Для кого-то обострение означало удручающую необходимость вернуться в больницу, ад мигрени, прострелы в спине, безутешные рыдания, приступы артрита, новое затемнение на КТ, внезапную боль в груди…

У Хоббса слушание сегодня?

Через двадцать этажей Тим наткнулся на темнокожего бомжа. Тот сидел на площадке у раскрашенных труб, выходящих из стены. Над его головой за стеклом висела бухта пожарного шланга. На бомже было зимнее пальто – черное, если не считать клочков синтепона, лезущих из прорех. Пол вокруг устилали мятые магазинные пакеты. Сняв ботинки – высокие и от грязи безымянные, – он рассматривал кирпично-красные подошвы своих ступней.

– Что вы здесь делаете?

Бомж поднял голову, но ступню из рук не выпустил.

– А? Э-э… Ну, просто…

– Что?

– Ищу банки.

Тим спустился мимо него. Чтобы продолжать разговор, пришлось двигаться вполоборота.

– Как вы прошли через охрану?

– У меня там брат.

– Что?

– Брат.

– Кто ваш брат? – Тим дошел до следующей площадки, и через несколько ступенек мужчина пропал из вида. – Вас здесь быть не должно!

– Что?

– Я говорю, вам нечего делать на нашей лестнице!

Эхо отразилось от верхних ступеней. Мужчина уже не ответил, в тишине раздавалась только выбиваемая парадными ботинками чечетка. В мгновение ока позади остались двадцатые этажи, затем десятые, и Тим очутился в вестибюле.

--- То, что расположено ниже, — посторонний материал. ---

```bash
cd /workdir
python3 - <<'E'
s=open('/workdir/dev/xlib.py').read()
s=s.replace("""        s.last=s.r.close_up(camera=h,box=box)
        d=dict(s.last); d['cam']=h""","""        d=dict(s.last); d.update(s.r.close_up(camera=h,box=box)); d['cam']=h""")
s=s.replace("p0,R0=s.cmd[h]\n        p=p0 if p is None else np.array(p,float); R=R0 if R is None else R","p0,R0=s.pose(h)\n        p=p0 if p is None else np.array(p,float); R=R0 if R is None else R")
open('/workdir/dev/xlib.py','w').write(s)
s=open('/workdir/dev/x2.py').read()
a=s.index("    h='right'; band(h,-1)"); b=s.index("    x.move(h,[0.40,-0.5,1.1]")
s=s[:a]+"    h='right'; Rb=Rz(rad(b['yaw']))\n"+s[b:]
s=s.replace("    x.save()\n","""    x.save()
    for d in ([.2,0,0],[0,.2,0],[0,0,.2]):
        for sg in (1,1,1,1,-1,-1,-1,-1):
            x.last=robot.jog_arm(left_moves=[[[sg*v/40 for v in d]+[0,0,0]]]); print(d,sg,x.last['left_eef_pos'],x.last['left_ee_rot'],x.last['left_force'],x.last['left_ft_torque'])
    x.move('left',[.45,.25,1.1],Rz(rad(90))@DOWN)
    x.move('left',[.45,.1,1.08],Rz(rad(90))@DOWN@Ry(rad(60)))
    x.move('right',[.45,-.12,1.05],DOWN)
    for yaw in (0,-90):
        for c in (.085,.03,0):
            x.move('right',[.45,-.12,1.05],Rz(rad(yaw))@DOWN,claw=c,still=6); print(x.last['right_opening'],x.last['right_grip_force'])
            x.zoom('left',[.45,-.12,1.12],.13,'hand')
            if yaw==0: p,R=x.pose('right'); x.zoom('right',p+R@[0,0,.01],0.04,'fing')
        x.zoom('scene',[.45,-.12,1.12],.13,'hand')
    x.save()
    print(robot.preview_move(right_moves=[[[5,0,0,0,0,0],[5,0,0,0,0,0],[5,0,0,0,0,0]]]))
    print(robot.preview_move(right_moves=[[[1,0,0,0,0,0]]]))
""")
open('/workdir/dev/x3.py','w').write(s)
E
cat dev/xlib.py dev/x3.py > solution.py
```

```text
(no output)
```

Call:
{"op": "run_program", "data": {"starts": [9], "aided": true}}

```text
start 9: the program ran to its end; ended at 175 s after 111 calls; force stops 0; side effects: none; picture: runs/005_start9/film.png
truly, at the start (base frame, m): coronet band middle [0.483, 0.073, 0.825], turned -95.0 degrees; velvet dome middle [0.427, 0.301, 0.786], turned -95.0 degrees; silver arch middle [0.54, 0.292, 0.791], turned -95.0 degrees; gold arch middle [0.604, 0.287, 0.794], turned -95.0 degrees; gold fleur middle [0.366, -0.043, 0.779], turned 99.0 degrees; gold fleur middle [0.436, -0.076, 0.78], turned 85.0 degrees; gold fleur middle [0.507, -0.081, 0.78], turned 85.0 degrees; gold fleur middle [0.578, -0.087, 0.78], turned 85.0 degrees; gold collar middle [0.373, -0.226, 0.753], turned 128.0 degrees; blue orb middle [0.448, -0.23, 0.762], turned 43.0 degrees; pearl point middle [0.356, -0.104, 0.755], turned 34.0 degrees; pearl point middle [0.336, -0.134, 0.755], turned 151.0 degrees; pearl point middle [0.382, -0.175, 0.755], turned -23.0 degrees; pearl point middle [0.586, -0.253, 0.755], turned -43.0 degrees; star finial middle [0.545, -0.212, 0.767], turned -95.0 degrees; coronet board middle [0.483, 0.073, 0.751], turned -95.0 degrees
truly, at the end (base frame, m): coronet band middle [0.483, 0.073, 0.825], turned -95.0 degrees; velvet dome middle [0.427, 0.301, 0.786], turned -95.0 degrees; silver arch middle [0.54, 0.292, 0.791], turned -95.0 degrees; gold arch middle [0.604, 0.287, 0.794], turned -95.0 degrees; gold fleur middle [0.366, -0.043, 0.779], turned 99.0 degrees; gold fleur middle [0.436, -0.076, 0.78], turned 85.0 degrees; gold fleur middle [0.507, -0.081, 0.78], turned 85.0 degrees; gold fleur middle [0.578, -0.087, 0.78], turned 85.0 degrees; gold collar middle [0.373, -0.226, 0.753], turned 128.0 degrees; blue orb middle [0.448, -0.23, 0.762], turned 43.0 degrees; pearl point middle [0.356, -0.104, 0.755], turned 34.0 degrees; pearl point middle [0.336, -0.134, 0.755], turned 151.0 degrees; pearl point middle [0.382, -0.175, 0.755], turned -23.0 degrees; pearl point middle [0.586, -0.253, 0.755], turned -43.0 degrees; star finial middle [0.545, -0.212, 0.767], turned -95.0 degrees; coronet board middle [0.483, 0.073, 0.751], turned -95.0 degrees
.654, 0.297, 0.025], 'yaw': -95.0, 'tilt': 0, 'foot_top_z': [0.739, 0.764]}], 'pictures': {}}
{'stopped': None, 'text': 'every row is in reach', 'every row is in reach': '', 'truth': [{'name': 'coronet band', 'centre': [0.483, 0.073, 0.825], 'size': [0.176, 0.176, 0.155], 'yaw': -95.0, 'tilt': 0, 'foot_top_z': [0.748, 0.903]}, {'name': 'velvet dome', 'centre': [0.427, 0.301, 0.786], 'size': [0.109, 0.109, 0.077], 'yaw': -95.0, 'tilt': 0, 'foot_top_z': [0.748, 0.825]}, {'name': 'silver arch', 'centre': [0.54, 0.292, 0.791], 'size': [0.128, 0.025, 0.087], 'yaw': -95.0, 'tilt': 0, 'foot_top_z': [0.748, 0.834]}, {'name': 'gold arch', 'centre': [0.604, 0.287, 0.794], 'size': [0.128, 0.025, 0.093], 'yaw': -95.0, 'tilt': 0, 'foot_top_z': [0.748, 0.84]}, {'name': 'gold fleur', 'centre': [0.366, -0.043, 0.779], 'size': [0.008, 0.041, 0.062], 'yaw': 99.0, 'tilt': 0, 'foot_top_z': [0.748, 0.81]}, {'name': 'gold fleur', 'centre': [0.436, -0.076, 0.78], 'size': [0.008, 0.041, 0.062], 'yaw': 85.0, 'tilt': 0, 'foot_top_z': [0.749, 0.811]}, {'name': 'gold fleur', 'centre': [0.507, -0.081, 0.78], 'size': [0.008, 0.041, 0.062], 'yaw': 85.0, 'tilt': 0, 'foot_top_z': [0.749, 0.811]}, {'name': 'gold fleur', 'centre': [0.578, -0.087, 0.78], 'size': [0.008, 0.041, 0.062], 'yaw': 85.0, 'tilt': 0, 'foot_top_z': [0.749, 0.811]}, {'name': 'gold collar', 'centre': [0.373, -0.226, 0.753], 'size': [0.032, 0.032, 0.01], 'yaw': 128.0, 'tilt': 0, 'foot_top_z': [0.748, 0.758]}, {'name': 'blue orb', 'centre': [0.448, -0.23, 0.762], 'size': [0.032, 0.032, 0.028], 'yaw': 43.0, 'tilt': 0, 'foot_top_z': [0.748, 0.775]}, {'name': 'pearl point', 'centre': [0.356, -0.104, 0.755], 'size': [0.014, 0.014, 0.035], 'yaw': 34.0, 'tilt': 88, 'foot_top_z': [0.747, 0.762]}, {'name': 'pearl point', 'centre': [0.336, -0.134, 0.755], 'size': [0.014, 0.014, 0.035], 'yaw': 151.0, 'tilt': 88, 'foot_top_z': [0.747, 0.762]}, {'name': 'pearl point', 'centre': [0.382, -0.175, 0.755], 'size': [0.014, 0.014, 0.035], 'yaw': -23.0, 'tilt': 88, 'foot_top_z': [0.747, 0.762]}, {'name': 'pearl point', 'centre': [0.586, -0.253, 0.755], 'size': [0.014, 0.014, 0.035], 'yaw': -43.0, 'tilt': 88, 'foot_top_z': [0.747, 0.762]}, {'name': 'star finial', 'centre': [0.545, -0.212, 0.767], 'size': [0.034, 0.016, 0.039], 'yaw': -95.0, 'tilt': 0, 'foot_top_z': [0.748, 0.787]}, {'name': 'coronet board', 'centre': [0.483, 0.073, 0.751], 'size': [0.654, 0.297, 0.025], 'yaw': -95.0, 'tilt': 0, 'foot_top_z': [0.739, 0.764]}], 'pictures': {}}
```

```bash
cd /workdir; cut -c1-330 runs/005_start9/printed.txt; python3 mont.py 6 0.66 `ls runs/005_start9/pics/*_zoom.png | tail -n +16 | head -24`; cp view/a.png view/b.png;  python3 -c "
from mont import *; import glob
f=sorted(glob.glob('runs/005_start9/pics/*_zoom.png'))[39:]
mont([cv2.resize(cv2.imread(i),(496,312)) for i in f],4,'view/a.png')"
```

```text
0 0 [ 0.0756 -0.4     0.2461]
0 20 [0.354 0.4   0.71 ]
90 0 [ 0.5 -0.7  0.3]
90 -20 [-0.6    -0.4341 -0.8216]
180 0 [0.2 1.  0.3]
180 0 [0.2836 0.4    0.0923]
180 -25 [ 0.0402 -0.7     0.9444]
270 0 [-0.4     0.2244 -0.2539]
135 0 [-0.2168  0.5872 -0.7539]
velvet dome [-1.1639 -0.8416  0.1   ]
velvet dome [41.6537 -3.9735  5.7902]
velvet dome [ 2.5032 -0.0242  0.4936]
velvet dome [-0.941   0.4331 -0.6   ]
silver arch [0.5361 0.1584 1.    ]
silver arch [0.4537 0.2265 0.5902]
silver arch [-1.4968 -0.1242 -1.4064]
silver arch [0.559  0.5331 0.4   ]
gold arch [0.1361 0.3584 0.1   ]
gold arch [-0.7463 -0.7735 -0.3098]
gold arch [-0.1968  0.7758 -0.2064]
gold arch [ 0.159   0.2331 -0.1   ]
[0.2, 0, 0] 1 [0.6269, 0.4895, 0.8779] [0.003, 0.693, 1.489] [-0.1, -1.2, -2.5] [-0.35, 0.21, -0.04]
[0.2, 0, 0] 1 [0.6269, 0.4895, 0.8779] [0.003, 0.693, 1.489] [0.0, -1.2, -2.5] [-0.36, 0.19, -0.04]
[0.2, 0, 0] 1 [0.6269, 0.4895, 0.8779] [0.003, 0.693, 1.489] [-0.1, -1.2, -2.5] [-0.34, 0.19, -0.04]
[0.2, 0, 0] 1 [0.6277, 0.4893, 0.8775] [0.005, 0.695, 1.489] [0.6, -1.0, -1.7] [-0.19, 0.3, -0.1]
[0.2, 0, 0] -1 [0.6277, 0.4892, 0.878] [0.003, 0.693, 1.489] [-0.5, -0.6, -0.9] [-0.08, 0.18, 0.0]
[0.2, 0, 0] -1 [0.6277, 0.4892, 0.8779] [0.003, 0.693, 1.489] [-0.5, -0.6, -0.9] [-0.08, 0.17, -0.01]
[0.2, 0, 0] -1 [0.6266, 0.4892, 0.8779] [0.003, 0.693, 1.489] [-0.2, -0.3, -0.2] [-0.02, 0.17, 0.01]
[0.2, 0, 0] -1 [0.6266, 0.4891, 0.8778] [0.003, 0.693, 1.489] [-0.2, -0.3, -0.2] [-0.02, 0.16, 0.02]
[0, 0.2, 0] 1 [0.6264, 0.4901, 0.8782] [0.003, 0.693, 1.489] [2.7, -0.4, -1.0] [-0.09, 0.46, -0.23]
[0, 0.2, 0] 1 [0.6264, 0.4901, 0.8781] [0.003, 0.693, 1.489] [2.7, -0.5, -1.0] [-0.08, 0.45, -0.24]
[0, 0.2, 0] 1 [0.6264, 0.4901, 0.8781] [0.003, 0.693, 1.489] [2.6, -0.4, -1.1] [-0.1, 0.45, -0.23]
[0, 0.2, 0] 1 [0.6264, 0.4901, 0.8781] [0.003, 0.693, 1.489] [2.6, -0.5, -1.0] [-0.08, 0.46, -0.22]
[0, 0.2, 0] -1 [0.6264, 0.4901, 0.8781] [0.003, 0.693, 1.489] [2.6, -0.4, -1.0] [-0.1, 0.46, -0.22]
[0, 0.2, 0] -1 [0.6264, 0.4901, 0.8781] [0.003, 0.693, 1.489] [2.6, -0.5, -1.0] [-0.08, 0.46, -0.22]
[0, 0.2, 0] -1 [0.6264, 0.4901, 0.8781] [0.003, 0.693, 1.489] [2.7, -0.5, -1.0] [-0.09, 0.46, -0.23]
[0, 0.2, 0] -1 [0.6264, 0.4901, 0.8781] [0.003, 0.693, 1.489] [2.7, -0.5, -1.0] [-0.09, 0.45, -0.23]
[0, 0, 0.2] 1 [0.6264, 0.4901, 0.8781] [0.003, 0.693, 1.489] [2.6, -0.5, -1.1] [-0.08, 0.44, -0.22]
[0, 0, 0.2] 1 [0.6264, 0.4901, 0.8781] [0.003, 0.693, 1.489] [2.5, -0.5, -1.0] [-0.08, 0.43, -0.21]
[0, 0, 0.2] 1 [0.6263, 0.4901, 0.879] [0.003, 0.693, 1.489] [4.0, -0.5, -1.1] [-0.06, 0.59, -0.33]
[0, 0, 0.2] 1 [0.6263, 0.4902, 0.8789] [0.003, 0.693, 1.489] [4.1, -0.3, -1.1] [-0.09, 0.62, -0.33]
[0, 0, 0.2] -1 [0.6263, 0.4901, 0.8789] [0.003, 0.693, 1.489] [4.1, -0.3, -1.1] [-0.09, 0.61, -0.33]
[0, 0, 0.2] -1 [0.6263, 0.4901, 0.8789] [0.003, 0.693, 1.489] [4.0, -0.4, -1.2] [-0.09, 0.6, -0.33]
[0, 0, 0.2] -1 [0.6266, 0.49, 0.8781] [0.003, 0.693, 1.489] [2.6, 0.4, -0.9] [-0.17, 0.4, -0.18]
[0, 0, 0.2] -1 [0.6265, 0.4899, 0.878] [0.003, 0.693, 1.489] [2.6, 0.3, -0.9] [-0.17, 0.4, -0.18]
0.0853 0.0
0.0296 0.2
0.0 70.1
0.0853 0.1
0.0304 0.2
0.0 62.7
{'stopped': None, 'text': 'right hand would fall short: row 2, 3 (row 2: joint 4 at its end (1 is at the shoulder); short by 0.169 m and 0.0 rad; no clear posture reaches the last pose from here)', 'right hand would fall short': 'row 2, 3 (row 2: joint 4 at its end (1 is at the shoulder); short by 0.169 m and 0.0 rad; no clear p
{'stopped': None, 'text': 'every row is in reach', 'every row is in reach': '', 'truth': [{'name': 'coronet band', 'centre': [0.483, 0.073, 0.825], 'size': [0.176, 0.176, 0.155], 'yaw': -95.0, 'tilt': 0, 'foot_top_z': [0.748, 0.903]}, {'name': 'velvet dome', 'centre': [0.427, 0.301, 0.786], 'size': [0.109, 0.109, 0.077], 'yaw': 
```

Как-то раз он попробовал вымотаться побыстрее, перейдя на бег. Если замедлить шаг не получается, ускорить-то можно! Можно крутить головой, махать руками – да хоть танцуй, главное – двигаться вперед. Старательно пыхтя, Тим выписывал петли вокруг случайных прохожих до самого Нью-Джерси, где легкие едва не лопнули, и ему пришлось остановиться. Однако ноги, как он понял сразу, останавливаться не собирались, намереваясь шагать, пока не кончится завод. Получается, он сам себя наказал и обрек на муки: мышцы дрожали, ноги вязли, словно в зыбучих песках.